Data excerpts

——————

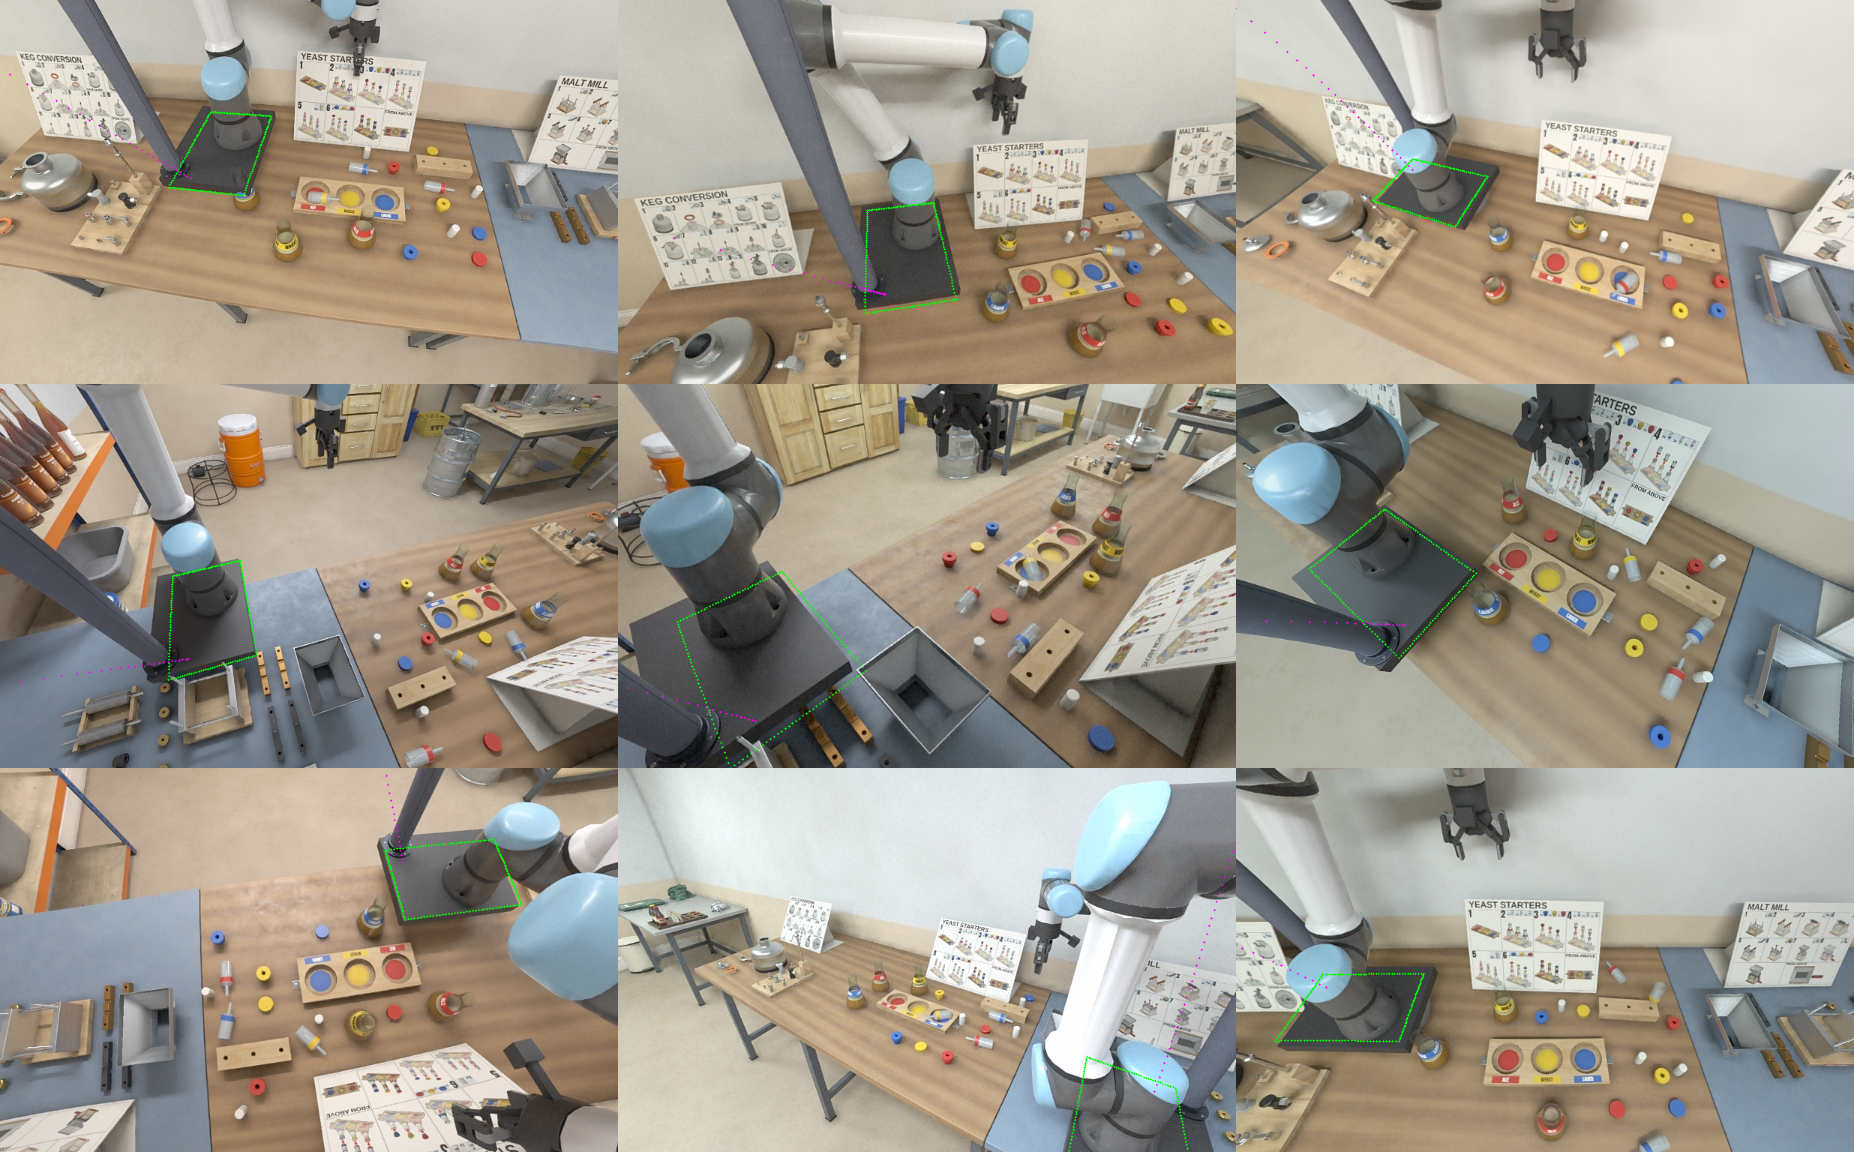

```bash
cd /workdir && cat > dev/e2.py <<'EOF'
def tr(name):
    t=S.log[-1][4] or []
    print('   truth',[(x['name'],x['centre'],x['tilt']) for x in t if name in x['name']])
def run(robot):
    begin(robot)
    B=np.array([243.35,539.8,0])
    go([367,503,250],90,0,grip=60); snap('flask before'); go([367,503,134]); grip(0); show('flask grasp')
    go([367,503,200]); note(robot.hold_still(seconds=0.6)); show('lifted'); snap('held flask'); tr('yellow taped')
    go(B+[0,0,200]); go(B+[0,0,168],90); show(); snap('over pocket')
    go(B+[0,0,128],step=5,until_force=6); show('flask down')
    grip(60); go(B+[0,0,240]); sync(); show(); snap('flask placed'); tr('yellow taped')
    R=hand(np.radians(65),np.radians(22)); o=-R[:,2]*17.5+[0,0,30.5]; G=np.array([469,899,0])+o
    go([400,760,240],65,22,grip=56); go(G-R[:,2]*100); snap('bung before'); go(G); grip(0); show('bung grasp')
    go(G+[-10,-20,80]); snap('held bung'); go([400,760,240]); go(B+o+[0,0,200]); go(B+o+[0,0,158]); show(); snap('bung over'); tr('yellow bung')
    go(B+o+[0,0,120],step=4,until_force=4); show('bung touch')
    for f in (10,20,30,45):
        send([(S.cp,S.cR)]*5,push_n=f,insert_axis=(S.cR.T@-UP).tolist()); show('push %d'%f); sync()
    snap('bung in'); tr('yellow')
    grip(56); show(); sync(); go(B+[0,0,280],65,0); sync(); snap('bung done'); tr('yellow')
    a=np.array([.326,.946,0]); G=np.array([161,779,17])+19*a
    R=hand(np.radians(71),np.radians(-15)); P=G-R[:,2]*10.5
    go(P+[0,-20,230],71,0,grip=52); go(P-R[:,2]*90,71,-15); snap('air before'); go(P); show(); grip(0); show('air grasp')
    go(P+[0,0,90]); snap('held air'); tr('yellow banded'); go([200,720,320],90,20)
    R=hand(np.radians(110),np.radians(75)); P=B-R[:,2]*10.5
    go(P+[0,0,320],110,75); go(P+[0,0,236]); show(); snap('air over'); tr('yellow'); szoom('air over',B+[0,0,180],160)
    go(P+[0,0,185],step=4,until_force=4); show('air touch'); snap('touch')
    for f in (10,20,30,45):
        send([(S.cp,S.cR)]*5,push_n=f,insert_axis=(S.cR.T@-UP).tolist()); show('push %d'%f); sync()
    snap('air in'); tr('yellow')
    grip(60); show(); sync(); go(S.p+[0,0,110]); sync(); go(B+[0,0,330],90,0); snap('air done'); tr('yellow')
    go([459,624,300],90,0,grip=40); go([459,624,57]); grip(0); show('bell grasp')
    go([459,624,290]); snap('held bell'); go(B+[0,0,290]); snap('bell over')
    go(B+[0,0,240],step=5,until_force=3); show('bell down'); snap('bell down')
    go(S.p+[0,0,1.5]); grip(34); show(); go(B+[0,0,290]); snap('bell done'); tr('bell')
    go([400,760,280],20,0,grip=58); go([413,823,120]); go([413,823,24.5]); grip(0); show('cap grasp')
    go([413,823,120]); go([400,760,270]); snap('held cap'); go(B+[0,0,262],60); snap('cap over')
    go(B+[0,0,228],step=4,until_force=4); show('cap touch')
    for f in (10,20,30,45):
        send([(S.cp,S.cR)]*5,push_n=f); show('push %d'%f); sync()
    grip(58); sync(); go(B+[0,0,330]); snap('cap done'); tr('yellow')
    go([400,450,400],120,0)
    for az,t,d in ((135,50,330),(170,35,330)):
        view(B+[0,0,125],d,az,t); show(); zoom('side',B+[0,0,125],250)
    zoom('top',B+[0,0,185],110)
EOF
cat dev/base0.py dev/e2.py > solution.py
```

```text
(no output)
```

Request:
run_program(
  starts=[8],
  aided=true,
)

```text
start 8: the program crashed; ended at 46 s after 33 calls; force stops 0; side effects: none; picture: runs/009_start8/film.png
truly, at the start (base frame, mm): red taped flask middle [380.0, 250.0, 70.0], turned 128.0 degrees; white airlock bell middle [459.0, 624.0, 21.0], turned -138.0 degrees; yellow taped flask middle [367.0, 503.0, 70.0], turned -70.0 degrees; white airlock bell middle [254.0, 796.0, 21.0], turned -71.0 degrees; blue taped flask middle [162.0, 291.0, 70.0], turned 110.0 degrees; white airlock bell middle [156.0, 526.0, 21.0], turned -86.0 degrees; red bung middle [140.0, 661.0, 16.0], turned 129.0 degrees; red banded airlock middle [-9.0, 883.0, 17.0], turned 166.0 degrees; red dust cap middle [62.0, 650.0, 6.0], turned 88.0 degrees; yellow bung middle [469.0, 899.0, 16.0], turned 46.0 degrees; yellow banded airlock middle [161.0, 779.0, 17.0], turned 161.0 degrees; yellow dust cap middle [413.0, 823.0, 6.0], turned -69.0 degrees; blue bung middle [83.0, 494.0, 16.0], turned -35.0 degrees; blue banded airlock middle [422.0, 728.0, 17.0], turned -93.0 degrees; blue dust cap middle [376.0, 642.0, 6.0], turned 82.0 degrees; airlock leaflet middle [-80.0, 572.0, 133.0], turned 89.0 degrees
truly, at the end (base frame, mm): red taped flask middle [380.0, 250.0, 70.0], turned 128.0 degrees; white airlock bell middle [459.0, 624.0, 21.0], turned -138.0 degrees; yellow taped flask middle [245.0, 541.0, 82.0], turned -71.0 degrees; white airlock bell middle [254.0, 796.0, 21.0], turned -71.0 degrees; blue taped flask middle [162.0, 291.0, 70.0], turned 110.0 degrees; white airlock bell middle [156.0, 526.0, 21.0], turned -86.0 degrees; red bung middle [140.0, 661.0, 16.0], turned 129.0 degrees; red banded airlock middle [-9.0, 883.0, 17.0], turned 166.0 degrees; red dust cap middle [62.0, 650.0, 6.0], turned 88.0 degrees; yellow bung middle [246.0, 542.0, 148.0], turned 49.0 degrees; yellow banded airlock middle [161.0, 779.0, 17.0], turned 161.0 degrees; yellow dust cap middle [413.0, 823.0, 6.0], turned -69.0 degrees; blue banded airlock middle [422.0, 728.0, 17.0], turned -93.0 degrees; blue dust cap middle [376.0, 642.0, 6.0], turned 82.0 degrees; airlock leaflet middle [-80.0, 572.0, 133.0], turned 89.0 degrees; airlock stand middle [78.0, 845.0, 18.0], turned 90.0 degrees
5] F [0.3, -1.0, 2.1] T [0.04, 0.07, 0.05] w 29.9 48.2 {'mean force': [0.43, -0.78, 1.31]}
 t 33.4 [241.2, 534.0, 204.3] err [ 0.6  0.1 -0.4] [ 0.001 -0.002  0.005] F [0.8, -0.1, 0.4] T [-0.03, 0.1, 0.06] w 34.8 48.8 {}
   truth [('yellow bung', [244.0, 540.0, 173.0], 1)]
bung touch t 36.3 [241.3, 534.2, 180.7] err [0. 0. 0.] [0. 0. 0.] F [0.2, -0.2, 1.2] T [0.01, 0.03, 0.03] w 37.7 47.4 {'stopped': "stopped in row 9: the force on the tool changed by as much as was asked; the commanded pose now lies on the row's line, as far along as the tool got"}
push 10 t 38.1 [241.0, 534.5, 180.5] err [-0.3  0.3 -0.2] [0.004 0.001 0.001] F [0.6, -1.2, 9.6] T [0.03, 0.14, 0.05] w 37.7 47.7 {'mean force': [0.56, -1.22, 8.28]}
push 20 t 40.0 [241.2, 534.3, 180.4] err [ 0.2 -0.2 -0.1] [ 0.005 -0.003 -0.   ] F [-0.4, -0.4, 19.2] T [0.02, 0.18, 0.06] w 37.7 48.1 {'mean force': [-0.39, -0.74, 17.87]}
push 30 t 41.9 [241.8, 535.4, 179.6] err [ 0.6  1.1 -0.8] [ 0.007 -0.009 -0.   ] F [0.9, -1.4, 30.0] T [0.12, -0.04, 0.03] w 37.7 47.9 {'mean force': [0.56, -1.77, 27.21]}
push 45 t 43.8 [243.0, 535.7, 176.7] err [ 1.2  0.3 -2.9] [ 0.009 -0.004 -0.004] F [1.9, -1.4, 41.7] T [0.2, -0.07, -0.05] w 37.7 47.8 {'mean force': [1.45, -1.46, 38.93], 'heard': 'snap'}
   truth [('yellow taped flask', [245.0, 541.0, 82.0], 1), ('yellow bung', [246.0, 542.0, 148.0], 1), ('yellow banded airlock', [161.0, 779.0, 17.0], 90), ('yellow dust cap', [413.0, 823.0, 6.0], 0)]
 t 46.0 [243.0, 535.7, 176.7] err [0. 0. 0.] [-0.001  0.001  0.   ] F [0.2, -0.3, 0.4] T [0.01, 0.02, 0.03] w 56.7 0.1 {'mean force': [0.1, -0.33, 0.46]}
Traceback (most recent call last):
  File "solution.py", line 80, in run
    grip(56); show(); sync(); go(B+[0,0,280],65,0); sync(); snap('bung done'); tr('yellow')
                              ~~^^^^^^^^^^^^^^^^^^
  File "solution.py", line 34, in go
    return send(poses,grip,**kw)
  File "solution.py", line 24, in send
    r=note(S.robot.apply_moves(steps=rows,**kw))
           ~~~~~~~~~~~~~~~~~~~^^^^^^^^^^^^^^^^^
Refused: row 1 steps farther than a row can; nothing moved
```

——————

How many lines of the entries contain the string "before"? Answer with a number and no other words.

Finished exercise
3